For an informal input specifying that all squares have four sides and all four-sided things are shapes, the system constructs a set of predicates and formal premises:

\[\forall x(\text{Square}(x) \rightarrow \text{FourSided}(x))\] \[\forall x(\text{FourSided}(x) \rightarrow \text{Shape}(x))\]

The system evaluates the conclusion:

\[\forall x(\text{Square}(x) \rightarrow \text{Shape}(x))\]

The criterion \(E\) requires the logical formulas to capture relevant object properties without introducing spurious parameters. The validation criterion \(V\) is measured by executing the reasoning engine over the formal representation and comparing the derived Boolean answer to a ground-truth label.

Logic Programming

The input \(L_i\) involves natural language descriptions of strategic interactions, specifically bimatrix games (e.g., Battle of the Sexes). The target language \(L_f\) consists of Prolog programs, with reasoning executed via the SWI-Prolog solver.

The output maps player preferences and actions to a payoff matrix utilizing domain-specific and domain-independent predicates:

payoffBOS(opera, opera, 2, 1).
payoffBOS(football, football, 1, 2).
payoffBOS(opera, football, 0, 0).
payoffBOS(football, opera, 0, 0).

The equivalence criterion \(E\) requires the strict formalization of game rules and utility parameters. Validation \(V\) is completely automated by querying the generated Prolog program for all possible action combinations and comparing the resulting payoff outputs to a ground-truth matrix.

Planning

The input \(L_i\) relies on natural language action descriptions supplemented with allowed predicate symbols. The target language \(L_f\) is the Planning Domain Definition Language (PDDL).

For an informal instruction to fly an airplane between locations, the output formalizes the preconditions and effects into a labeled transition system:

(:action FLY-AIRPLANE
 :parameters (?airplane - airplane ?loc-from - airport ?loc-to - airport)
 :precondition (at ?airplane ?loc-from)
 :effect (and(not(at ?airplane ?loc-from)) (at ?airplane ?loc-to)) )
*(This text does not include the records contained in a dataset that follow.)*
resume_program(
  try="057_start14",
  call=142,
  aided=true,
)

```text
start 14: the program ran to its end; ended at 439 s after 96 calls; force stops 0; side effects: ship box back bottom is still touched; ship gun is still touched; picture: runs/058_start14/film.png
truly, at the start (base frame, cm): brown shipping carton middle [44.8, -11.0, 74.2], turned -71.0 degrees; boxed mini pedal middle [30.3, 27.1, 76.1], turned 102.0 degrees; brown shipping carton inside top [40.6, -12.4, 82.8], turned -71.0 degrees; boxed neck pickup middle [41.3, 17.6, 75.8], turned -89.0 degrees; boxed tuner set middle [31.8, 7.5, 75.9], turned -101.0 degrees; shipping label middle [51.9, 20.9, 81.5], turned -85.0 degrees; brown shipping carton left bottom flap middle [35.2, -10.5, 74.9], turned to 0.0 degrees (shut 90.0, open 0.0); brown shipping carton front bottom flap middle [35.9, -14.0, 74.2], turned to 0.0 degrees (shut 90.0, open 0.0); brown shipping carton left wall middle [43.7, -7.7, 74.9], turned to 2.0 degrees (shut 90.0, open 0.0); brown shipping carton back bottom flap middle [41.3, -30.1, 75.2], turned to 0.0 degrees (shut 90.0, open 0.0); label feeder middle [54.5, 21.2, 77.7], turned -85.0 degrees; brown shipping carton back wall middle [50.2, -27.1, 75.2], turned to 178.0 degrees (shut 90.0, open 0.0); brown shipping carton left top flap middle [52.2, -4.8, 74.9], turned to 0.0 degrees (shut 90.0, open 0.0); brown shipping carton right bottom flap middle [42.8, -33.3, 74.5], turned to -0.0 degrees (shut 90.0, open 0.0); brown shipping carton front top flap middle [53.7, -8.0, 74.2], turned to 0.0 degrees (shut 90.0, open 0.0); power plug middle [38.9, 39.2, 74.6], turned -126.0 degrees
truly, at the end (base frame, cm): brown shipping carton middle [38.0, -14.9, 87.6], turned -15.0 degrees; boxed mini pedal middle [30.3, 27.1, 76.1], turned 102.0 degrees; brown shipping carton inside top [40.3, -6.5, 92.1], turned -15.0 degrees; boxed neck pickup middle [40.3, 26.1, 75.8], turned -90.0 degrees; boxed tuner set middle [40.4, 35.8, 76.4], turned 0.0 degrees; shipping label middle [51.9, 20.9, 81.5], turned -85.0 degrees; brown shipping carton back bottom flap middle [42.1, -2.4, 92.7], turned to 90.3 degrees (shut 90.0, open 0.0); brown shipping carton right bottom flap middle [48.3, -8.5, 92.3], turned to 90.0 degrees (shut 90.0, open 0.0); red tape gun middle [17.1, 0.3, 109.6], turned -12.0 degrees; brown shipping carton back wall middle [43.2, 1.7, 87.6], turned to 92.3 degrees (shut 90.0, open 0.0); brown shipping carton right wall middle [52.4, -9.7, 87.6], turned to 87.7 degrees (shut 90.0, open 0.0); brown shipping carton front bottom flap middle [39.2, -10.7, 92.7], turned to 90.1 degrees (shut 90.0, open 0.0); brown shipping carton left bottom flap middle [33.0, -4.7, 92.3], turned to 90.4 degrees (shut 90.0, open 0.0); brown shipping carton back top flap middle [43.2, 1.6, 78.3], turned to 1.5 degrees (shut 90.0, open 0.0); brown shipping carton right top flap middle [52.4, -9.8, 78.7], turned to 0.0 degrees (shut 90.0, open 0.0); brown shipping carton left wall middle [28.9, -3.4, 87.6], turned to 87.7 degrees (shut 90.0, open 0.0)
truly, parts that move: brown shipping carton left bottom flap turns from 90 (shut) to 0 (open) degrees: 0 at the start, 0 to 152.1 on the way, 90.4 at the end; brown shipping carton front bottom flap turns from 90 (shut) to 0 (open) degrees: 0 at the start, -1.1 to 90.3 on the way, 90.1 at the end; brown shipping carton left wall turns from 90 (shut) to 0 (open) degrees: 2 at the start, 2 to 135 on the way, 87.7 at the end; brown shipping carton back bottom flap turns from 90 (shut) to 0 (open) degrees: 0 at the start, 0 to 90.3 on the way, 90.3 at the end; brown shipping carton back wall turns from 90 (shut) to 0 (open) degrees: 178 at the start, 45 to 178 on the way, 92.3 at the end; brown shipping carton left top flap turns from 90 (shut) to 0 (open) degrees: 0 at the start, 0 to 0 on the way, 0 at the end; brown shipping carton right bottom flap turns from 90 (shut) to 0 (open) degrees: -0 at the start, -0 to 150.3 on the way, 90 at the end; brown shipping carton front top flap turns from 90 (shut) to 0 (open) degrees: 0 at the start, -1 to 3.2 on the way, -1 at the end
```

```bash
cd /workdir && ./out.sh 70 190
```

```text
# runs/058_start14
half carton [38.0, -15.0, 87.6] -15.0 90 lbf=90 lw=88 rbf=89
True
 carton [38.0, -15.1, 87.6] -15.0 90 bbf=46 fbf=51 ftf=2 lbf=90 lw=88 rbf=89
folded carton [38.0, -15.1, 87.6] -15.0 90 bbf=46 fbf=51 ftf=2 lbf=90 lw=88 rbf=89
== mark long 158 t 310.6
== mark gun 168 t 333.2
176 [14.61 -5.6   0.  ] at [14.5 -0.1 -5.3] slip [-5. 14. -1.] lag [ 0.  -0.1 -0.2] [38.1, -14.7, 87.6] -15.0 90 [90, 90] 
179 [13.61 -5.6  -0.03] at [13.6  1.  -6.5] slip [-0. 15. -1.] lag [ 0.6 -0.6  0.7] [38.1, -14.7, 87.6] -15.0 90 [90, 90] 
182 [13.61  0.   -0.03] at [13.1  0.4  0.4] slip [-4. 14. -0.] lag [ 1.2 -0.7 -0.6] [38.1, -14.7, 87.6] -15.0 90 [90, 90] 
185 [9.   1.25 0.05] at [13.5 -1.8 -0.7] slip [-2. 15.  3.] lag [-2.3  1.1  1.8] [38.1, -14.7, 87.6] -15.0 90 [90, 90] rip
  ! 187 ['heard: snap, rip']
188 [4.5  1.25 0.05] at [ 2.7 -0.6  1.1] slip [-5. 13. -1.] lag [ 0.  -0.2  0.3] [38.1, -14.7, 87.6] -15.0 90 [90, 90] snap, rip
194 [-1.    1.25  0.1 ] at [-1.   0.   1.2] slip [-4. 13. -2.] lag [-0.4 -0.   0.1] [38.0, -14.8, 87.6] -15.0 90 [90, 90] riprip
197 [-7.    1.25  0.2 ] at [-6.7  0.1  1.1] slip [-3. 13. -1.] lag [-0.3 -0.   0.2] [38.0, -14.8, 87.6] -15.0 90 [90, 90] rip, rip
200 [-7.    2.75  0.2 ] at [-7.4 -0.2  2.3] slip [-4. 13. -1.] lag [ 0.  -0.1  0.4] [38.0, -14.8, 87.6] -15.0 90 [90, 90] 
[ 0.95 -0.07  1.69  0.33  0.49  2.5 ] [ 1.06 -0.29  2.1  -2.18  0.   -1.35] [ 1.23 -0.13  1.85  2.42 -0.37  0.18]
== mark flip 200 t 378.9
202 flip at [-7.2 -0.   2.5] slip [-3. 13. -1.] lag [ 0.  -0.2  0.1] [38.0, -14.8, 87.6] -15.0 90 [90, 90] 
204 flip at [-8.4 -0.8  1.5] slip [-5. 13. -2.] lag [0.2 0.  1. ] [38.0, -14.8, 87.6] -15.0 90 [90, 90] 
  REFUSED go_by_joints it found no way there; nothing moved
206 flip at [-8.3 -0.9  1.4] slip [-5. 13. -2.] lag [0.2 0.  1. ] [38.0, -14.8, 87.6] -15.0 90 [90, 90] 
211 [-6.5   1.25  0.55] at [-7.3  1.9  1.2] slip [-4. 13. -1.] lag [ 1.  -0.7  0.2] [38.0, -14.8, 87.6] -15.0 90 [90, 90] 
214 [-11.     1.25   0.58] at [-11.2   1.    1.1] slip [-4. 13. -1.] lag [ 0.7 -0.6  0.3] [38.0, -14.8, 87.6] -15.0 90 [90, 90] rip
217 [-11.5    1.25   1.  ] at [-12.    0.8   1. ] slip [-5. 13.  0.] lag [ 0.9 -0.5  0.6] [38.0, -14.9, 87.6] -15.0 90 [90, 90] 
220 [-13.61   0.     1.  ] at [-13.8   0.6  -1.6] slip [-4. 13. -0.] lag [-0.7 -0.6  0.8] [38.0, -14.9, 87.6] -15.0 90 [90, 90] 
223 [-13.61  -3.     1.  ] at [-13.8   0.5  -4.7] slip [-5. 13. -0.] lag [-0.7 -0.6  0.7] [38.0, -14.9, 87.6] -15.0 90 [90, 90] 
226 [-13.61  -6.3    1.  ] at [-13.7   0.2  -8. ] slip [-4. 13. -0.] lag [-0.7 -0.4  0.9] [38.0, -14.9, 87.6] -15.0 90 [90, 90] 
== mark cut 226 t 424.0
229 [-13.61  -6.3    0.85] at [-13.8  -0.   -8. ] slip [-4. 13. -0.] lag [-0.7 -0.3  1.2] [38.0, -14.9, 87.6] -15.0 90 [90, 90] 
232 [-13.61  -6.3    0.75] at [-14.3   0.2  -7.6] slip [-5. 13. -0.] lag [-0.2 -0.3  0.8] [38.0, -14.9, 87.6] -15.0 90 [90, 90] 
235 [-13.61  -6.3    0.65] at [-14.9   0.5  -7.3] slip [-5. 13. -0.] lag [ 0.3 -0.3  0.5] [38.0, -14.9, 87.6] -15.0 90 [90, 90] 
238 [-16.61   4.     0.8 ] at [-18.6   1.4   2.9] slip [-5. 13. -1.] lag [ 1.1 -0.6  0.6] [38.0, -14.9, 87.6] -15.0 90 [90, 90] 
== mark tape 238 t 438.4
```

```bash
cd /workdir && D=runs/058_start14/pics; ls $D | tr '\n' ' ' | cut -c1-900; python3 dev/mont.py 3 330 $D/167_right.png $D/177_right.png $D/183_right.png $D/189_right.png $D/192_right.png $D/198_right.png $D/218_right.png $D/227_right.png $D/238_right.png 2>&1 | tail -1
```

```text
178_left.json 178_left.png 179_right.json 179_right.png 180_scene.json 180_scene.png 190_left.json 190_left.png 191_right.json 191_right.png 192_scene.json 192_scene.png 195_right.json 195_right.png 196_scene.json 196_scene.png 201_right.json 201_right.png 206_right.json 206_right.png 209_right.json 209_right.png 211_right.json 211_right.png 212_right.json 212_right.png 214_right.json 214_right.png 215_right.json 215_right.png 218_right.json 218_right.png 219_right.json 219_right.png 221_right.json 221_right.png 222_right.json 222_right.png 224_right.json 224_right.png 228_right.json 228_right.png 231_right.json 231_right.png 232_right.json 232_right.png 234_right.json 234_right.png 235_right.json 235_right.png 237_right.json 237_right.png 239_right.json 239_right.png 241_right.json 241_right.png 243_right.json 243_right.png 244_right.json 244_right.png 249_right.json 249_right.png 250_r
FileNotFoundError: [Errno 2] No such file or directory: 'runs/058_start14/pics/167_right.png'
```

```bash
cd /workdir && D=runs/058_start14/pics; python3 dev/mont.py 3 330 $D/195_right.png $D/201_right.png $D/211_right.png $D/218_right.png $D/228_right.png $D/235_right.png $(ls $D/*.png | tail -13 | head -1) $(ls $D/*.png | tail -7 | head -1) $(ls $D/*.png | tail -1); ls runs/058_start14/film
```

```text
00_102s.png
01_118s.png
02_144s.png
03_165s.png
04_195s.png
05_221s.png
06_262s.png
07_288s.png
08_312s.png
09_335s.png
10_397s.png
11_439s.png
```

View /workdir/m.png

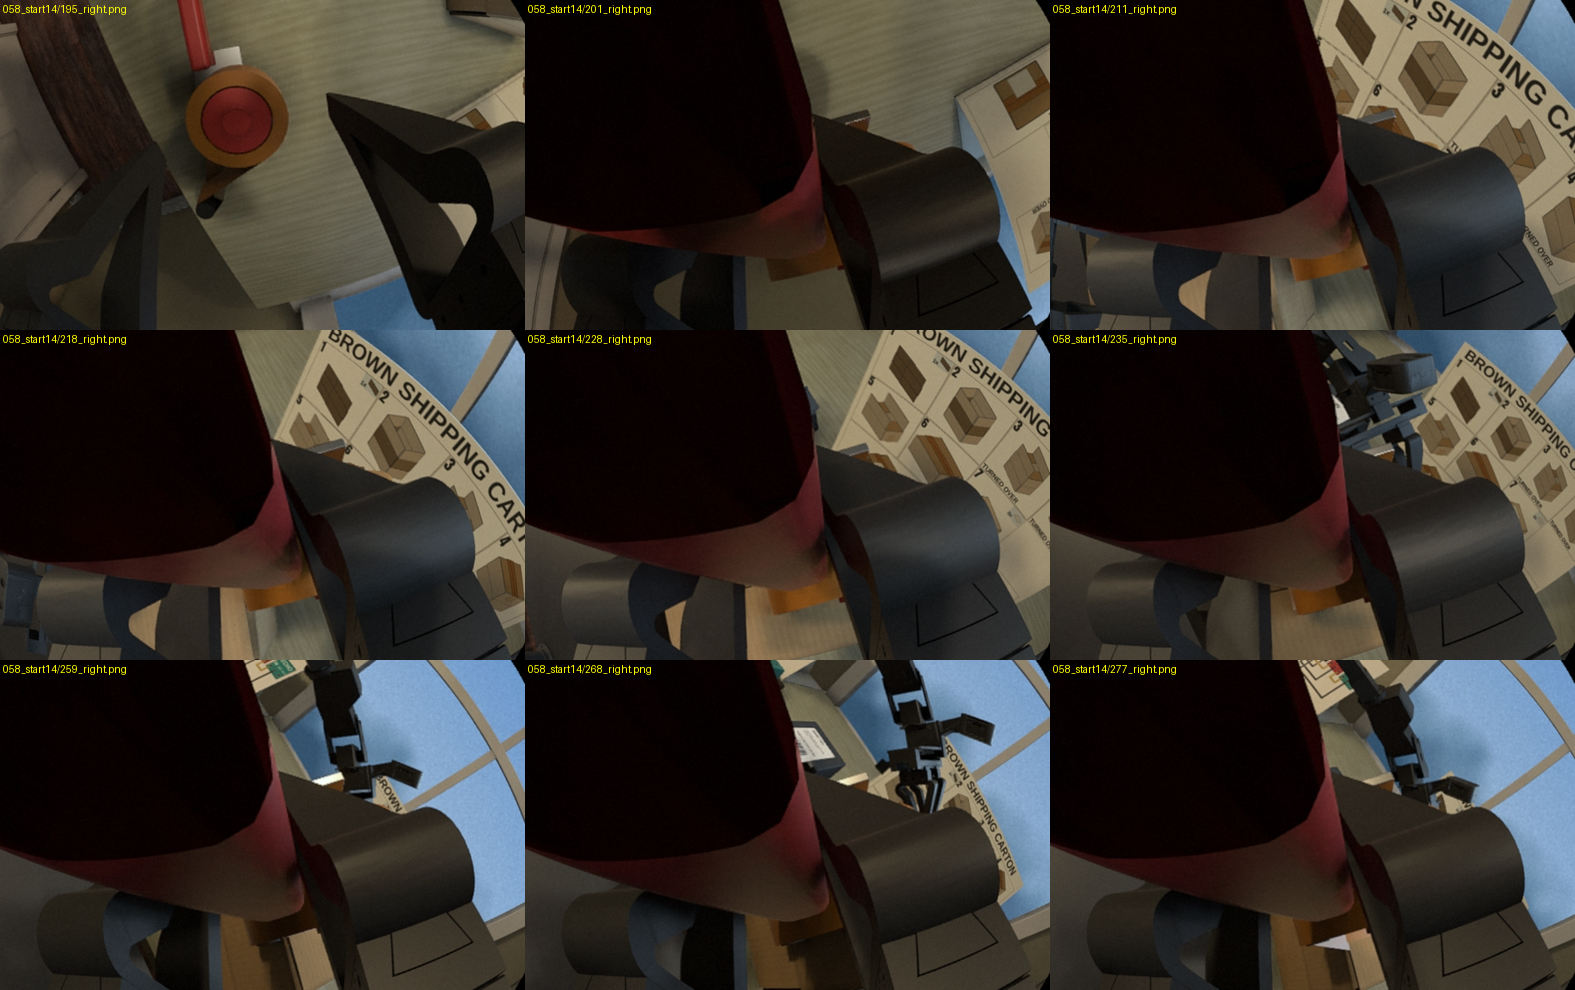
The semantic equivalence criterion \(E\) tests for domain equivalence, capturing both action behavior and logical consequence. Validation \(V\) utilizes a heuristic domain equivalence test: valid plans generated in a reconstructed domain are cross-validated against the original domain using a plan validation tool. If validation succeeds, semantic behavior is deemed equivalent:

\[\text{Semantics}(L_f') \approx \text{Semantics}(L_f)\]

Knowledge Representation

The input \(L_i\) maps concise declarative natural language sentences to Web Ontology Language (OWL) axioms expressed in Functional Syntax.

For the sentence Anna and Lana are each other’s sisters, the output generates respective TBox and ABox assertions:

Declaration(ObjectProperty(:has_sister))
Declaration(NamedIndividual(:Anna))
Declaration(NamedIndividual(:Lana))
ObjPropAssert(:has_sister :Anna :Lana)
ObjPropAssert(:has_sister :Lana :Anna)

The semantic equivalence criterion \(E\) requires that all relational information is captured by the ontology structure. Validation \(V\) relies primarily on manual verification by ontology engineers. This is supplemented by automated consistency checking and entailment verification utilizing formal ontology reasoners to identify unintended consequences.